Neues Börsenfeuer am Getreidemarkt
Wettermärkte sorgen in Chicago und Paris für Aufgelder/ Aufwärtstrend nicht abzusehen
Seit Mitte letzter Woche haben sich die Getreidemärkte an den Börsen wieder „gedreht“. Auslöser sind die für diese Jahreszeit typischen Wettermärkte. In den USA ist es für den Winterweizen zu trocken. Auch in Südrussland und Teilen der Ukraine fehlt der Regen. Selbst aus Kanada und Nordchina werden erste Folgen fehlender Niederschläge beobachtet.
Russische Agenturen rechnen damit, dass die Getreideausfuhr aus Russland in der Saison 2012/13 um rd. 28 Prozent auf 20 Mio. t zurückgeht. Für die EU schlägt, bei ohnehin knapper Bilanz, die Auswinterung stärker als erwartet zu Buche. Die Rate der Endbestände zum Verbrauch liegt beim Weizen ohnehin nur bei 10 Prozent. Das französische Analystenhaus Strategie Grains hat die EU-Getreideernte, im Vergleich zur Vormonatsschätzung, um weitere 4 Mio. t reduziert. Beim Weichweizen werden mit 122,7 Mio. t rd. 4,2 Mio. t weniger erwartet, als noch im April angenommen.
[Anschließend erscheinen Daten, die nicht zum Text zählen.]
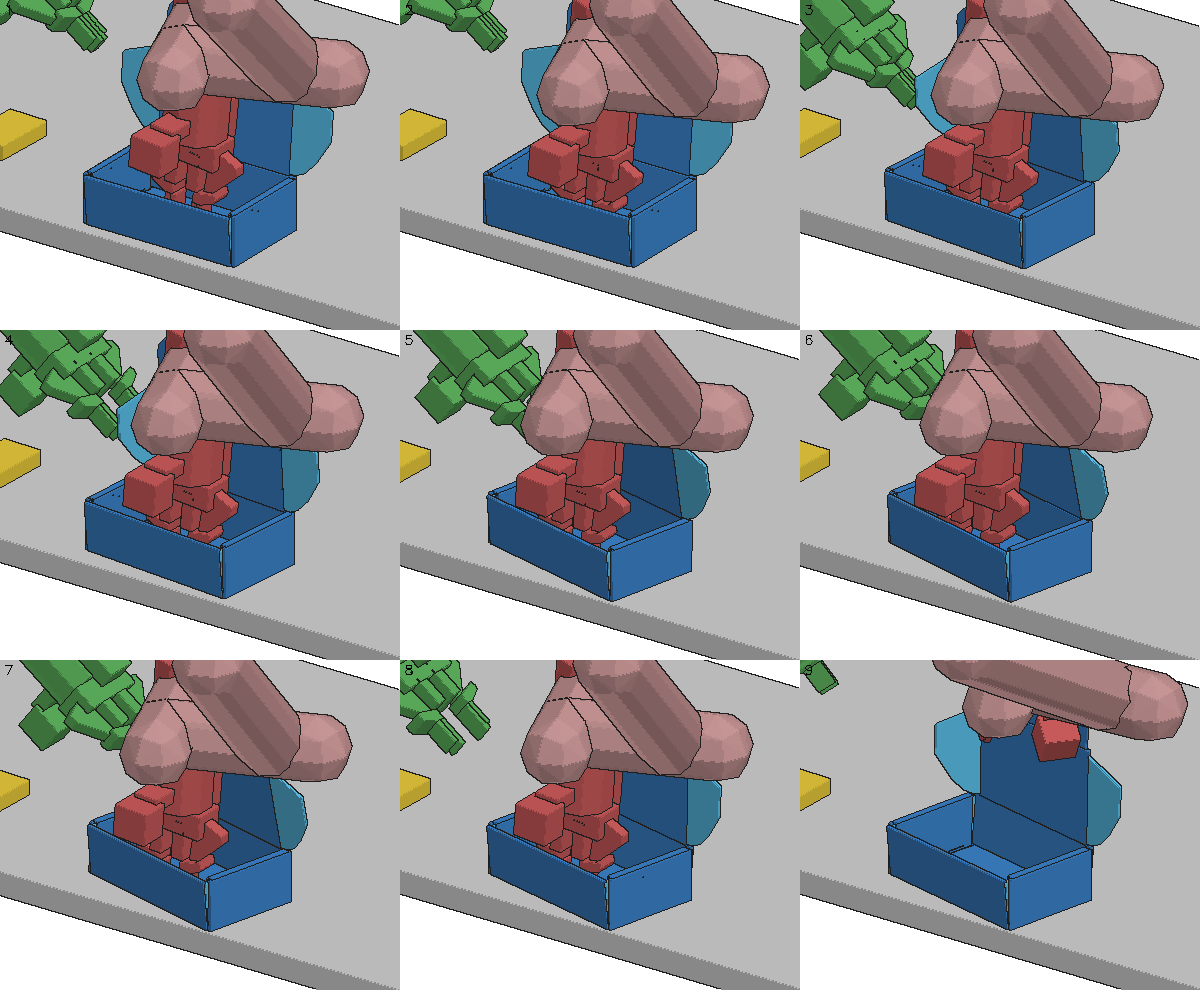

Am größten sind die Auswinterungsschäden in Deutschland, Frankreich und Polen ausgefallen. Das statistische Bundesamt beziffert den deutschen „Winterausfall“ beim Weizen auf minus 9,5 Prozent (2,87 Mio. ha) und bei der Gerste auf minus 8 Prozent (1,08 Mio. ha).
An den Börsen haben Fonds die „Wetterängste“ genutzt, ihre Short Positionen mit Ware gegen zu decken und damit den Kursen in Chicago Feuer gegeben. Charttechnisch haben sich die Notierungen am Freitag aus dem sogenannten „gleitenden Durchschnitt“ herauskatapultiert. Ob diese Entwicklung sich als Aufwärtstrend entpuppt, bleibt abzuwarten. Auch an der Pariser Matif werden die Wetterprämien für die neue Ernte umgesetzt. Weizen (Nov. 12) hat die Marke von 200 €/t sicher nach oben durchbrochen und setzt den Trend zu Wochenbeginn ab 216 €/t fort.
Die Teilnehmer am deutschen Kassamarkt hat die jähe Wende der Börsenpreise „kalt erwischt“. Nachdem die Futtermittelindustrie sich vom Markt zurück genommen hat, sind die Ideen für Restpartien aus der alten Ernte um bis zu 15 €/t nach unten gepurzelt. Während Weizen in Mitteldeutschland durch die Bank mit 220 €/t den Besitzer gewechselt hat, waren zuletzt nur noch 205 €/t realisierbar. Jetzt wird gerätselt, wie viel Ware tatsächlich noch verfügbar ist. Mit dem Preisverfall hat sich unverhofftes Angebot gezeigt und zusätzlich „Druck gemacht“. Marktteilnehmer vermuten auf der anderen Seite, dass sowohl Mühlen, wie auch Mischer noch Ware zum Anschluss an die neue Ernte brauchen.
Wie viel Impulse der Getreidemarkt bis zur Ernte noch von Wetter und Co erhält, bleibt hoch spekulativ. Erzeuger, die noch alte Ernteware im Lager haben, sollten gut überlegen, ob es sich wirklich lohnt, Ware bei den derzeit attraktiven Preisniveaus mit ins neue Erntejahr zu nehmen.